MEDICAL APPLICATIONS

When devices rely on sensor data, timing should remain stable across operating modes and software load. FPGA-based data paths keep sampling and processing consistent and easier to validate.

    •  Sampling stays consistent across multiple channels

    •  Latency stays predictable from input to output

    •  System behavior stays defined with optional supervision logic

Typical Use Cases in Medical Devices

Multi-Channel Bio-Signal Front-Ends for Medical Devices and Wearables

Multi-sensor bio-signal products often struggle with timing integrity: channels are not perfectly aligned, latency varies with system load and artifacts are harder to separate when sampling is inconsistent. FPGA-based front-ends enable deterministic multi-channel acquisition with tight synchronization and precise timestamping close to the electrodes/sensors. This stabilizes downstream processing and improves repeatability across devices and operating modes. Where needed, the complete front-end (sensor selection, analog conditioning, ADC architecture and synchronization concept) can be developed as an integrated subsystem.

Fixed-Latency Conditioning for Diagnostics and Control

In diagnostics and assistive systems, the value often depends on reproducible timing: filters, gating, triggering and feature extraction should behave identically across runs and system states. FPGA-based pipelines provide fixed-latency signal conditioning and event detection independent of CPU scheduling, enabling consistent measurements and reliable real-time behavior. This can reduce host processing load and data bandwidth while keeping the signal chain verifiable. The processing scope is typically focused on timing-critical stages; higher-level analytics remain on the main compute platform.

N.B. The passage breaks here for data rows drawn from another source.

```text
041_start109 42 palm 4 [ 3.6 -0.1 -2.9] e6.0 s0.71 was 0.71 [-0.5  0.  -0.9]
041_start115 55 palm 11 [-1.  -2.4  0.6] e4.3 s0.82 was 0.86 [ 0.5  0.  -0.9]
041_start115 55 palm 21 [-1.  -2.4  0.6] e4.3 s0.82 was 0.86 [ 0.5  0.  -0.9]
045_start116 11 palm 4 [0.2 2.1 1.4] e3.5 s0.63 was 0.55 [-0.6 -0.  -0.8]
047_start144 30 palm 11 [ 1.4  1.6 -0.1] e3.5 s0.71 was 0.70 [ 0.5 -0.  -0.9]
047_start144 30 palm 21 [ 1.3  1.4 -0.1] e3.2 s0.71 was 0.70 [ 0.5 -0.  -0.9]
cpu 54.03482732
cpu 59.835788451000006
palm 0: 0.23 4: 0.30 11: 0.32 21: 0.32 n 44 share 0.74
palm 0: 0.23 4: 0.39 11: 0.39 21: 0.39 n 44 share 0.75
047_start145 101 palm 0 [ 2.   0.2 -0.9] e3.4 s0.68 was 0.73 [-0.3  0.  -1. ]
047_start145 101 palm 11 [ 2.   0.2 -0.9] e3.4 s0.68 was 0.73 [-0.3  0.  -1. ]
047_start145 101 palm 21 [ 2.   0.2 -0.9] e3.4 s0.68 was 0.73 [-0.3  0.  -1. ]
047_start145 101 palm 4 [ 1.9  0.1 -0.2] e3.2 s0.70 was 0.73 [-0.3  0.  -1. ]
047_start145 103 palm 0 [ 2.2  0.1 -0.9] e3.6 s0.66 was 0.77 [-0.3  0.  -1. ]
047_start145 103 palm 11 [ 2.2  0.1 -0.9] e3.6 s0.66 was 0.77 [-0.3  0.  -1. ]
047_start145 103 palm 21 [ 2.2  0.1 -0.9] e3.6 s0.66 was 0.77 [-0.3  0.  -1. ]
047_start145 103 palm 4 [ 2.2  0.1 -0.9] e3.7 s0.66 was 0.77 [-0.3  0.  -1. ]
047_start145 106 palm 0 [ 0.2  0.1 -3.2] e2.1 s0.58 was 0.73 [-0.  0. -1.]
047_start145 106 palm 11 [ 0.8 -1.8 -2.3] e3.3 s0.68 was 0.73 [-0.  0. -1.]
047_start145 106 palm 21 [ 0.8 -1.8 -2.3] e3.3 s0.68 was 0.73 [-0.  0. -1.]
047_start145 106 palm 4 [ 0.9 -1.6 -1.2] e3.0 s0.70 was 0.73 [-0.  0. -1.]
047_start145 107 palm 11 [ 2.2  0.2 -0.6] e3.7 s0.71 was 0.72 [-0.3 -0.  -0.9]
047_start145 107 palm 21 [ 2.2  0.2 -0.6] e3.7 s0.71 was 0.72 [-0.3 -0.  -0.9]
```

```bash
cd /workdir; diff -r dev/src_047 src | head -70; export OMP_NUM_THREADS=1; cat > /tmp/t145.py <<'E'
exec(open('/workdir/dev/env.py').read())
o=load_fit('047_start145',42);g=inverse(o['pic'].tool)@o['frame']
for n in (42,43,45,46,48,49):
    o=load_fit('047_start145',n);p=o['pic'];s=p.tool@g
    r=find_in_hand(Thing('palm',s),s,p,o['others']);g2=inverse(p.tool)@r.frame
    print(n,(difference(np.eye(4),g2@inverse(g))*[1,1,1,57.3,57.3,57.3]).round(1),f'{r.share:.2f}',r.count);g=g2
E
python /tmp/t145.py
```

High-Throughput Sensor Interfaces for Imaging-Based Devices

Imaging-oriented medical products are frequently limited by data movement and deterministic capture rather than compute: stable sensor readout, framing and sustained streaming determine whether the pipeline remains reliable. FPGA-based interfaces implement timing-accurate readout, synchronization to triggers and robust buffering/monitoring to protect the host from data-rate spikes. This provides a predictable foundation for host-side processing and shortens integration risk when sensor links and timing are non-trivial. The emphasis is on deterministic acquisition and transport, not on claiming full image-processing IP.

Hardware Supervision and Defined Safe-State Behavior

Systems that interact with humans benefit from an independent, deterministic supervision layer: limit violations, plausibility faults and loss-of-control conditions should lead to defined states that do not depend on OS behavior or main CPU load. FPGA-based supervision implements watchdogs, interlocks, limit checks and inhibit paths with well-defined reset and power-up behavior. This separation reduces common-mode failures between application software and protective reactions and makes fault handling measurable during verification. The result is clearer system behavior under fault conditions and simpler integration of safety-relevant functions.